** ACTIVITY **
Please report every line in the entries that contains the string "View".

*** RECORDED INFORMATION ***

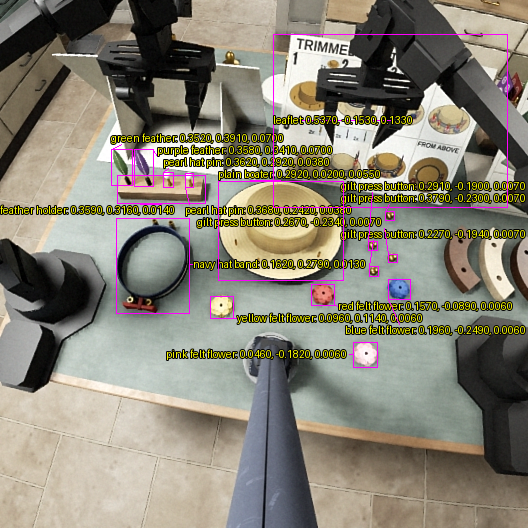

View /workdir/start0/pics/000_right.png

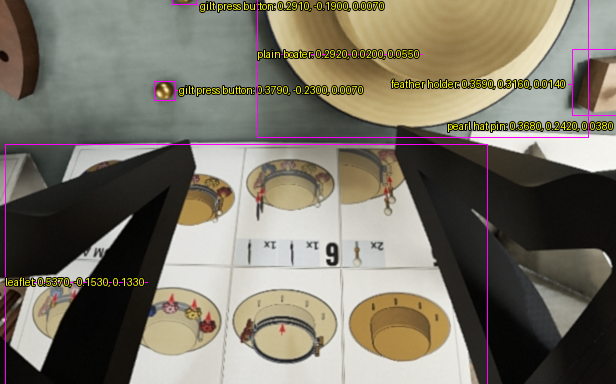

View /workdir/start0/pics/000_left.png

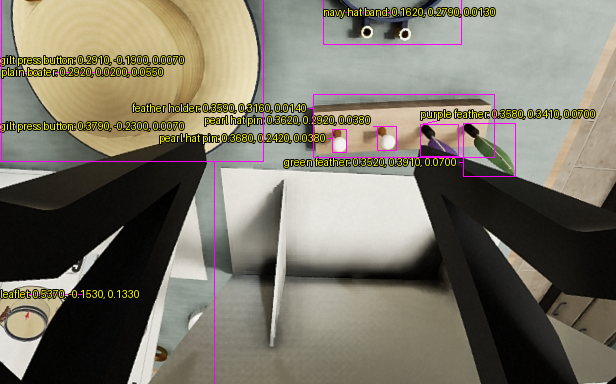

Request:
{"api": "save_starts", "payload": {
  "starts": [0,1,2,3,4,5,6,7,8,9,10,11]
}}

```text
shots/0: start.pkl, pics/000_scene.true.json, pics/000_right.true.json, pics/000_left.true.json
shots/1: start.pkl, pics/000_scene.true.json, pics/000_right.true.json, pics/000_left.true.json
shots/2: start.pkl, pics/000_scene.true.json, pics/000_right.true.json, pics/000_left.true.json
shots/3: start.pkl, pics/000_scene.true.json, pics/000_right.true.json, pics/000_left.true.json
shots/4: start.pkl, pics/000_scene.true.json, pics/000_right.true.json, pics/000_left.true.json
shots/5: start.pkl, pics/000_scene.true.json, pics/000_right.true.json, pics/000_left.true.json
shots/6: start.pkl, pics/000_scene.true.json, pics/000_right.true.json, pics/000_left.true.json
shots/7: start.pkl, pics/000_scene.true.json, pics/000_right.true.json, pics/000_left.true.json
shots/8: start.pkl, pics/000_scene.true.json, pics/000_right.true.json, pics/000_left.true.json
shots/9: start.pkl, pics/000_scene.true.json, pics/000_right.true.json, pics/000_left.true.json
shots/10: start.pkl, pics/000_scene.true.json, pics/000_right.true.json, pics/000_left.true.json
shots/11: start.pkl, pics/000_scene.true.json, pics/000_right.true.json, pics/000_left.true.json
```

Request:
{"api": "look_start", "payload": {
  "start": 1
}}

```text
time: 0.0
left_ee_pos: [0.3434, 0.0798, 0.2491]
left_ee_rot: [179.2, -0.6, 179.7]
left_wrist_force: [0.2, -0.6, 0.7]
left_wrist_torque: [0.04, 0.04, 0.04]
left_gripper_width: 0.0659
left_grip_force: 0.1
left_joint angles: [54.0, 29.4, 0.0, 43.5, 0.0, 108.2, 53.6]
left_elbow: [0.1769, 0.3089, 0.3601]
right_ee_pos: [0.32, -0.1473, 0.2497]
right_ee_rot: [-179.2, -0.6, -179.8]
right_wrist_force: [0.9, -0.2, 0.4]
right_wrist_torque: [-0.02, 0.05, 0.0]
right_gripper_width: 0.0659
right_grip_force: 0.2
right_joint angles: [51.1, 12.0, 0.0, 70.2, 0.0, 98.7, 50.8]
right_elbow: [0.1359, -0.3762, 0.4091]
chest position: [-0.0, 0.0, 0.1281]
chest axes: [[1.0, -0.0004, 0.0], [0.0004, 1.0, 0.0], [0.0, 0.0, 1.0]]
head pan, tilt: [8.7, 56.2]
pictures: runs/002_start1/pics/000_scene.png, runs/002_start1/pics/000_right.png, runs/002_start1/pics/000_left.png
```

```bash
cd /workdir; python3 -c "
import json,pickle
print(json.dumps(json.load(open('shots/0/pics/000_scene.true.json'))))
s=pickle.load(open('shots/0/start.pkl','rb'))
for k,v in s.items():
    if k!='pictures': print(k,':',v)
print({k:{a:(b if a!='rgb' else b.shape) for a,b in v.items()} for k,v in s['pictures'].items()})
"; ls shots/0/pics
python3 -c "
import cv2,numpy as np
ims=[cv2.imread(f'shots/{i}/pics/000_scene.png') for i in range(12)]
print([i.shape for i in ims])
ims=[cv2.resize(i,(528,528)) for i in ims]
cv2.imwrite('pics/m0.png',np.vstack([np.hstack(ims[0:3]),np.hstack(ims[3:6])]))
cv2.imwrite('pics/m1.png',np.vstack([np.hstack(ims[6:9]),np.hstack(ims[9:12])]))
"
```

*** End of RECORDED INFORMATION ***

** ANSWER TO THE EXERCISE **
View /workdir/start0/pics/000_right.png
View /workdir/start0/pics/000_left.png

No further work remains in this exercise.